Les importations limitées du soja américain par la Chine et la propagation de la peste porcine africaine ont limité les exportations sous la barre des 2 milliards de boisseaux (50 Mt), indique la Rabobank. « Les États-Unis et la Chine n’ont pas conclu d’accords commerciaux. D’autre part, la propagation de la peste porcine africaine (PPA) réduit la demande de soja dans certaines régions touchées. Sans ces deux facteurs, le prix moyen serait de 2 à 2,5 $ le boisseau supérieur », affirme l’organisme.

Un contexte baissier

« Les prix dépréciés et les retours médiocres qui en résultent sont les principales raisons de la baisse de superficie plantée aux États-Unis, comparée à celles des cinq dernières années. » La Rabobank estime que la perte de superficie plantée est d’environ 7 millions d’acres (2,8 Mha). « Cette perte de superficie équivaut à un potentiel de production compris entre 325 et 350 millions de boisseaux (environ 9,5 Mt). »

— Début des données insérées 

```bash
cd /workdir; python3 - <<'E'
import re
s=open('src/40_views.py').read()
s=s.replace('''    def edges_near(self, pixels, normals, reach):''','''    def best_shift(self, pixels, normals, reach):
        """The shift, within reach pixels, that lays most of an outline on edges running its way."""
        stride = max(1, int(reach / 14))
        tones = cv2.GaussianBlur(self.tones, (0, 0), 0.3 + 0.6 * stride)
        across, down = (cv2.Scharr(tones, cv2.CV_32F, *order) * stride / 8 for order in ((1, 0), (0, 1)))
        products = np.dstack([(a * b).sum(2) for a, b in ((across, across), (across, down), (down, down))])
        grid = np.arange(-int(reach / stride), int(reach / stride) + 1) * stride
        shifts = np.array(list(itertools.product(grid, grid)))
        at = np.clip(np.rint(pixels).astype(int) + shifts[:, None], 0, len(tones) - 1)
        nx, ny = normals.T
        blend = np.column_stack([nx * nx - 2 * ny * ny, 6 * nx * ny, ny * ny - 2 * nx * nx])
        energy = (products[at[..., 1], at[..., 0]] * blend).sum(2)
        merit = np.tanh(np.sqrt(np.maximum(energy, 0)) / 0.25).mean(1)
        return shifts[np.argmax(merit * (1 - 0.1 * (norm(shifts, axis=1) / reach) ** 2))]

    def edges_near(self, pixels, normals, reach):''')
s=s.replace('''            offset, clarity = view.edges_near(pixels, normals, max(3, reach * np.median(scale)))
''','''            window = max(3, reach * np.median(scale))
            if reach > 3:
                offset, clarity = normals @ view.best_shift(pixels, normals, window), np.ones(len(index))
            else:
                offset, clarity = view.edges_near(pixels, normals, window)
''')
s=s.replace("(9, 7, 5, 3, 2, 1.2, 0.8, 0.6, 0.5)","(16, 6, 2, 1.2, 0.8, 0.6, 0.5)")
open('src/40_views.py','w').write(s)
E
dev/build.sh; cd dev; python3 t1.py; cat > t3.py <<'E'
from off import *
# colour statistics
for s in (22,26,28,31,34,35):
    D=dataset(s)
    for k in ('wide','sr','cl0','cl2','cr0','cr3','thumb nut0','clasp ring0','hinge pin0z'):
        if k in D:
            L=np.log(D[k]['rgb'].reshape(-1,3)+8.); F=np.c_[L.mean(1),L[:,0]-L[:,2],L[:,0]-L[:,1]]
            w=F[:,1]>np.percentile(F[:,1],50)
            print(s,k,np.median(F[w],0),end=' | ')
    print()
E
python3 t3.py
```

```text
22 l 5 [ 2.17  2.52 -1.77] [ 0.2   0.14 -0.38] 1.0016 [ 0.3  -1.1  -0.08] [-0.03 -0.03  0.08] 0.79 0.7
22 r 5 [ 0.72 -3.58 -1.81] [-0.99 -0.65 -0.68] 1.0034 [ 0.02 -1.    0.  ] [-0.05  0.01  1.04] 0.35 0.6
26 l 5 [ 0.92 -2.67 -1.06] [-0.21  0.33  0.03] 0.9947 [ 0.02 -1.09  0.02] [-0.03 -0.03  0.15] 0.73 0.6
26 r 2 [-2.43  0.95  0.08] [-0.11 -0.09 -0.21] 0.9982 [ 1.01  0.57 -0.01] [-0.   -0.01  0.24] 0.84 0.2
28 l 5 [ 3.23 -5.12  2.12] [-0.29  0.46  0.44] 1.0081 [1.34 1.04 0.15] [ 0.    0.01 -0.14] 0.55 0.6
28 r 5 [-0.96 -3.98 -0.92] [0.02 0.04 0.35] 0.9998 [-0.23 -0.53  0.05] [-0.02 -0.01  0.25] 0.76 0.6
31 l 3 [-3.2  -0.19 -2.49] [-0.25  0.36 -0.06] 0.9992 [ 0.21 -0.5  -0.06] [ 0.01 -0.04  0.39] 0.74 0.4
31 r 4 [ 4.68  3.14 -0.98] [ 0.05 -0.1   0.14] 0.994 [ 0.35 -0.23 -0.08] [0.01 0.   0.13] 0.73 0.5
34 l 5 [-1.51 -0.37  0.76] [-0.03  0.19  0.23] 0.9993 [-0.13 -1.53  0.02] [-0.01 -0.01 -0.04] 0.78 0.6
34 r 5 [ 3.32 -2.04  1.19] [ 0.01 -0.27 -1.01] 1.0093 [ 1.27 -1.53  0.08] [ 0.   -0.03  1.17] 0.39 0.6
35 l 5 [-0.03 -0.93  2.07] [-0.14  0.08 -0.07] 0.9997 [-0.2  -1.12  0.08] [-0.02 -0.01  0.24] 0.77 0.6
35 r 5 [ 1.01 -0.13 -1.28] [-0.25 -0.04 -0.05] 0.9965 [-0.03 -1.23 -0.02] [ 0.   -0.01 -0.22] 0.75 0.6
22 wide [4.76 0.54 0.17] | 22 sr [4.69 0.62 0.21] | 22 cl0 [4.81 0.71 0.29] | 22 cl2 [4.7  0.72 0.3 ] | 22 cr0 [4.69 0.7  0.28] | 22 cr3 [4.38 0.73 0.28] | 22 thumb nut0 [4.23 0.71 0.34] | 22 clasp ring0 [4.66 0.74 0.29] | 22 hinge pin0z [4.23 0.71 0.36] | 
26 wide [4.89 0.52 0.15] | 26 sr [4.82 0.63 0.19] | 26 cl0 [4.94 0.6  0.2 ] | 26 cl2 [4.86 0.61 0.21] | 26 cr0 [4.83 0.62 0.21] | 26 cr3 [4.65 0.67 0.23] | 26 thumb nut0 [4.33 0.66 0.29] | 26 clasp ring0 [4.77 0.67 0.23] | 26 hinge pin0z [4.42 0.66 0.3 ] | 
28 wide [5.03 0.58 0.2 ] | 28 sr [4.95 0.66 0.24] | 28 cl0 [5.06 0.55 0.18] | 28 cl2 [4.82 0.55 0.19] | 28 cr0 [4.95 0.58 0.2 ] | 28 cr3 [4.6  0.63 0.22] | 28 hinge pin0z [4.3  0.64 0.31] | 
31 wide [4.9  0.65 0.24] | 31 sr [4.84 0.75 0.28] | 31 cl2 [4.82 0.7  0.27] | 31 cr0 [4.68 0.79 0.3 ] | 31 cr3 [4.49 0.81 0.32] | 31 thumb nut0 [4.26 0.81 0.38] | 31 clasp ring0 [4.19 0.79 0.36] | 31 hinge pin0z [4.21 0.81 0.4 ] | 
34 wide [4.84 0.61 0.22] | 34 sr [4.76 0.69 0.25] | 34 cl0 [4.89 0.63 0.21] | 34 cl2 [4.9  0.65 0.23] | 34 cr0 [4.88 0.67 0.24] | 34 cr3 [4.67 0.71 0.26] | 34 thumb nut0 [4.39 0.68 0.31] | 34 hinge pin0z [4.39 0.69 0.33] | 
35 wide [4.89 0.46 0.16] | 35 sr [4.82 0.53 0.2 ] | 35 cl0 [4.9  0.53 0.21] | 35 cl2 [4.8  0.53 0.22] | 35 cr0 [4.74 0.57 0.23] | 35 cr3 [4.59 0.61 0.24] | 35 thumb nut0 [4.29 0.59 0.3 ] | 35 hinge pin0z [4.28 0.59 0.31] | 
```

Malgré la baisse des superficies plantées, les stocks restent lourds, dépassant 700 millions de boisseaux, principalement en raison de la perte de demande de la part de la Chine. « La production, et en particulier les rendements, continuent d’augmenter, compensant ainsi la baisse de la superficie cultivée. En outre, la croissance de la production dépasse la croissance de la demande, ce qui permet aux stocks de rester historiquement élevés. » Avec des stocks en hausse et des exportations américaines restant sous la barre des 2 milliards de boisseaux pour la période de prévision, les prix du soja aux États-Unis restent sous pression. Par ailleurs, au cours des dix dernières années, les États-Unis ont cédé entre 10 % et 12 % de leur part de marché des exportations mondiales de soja au Brésil.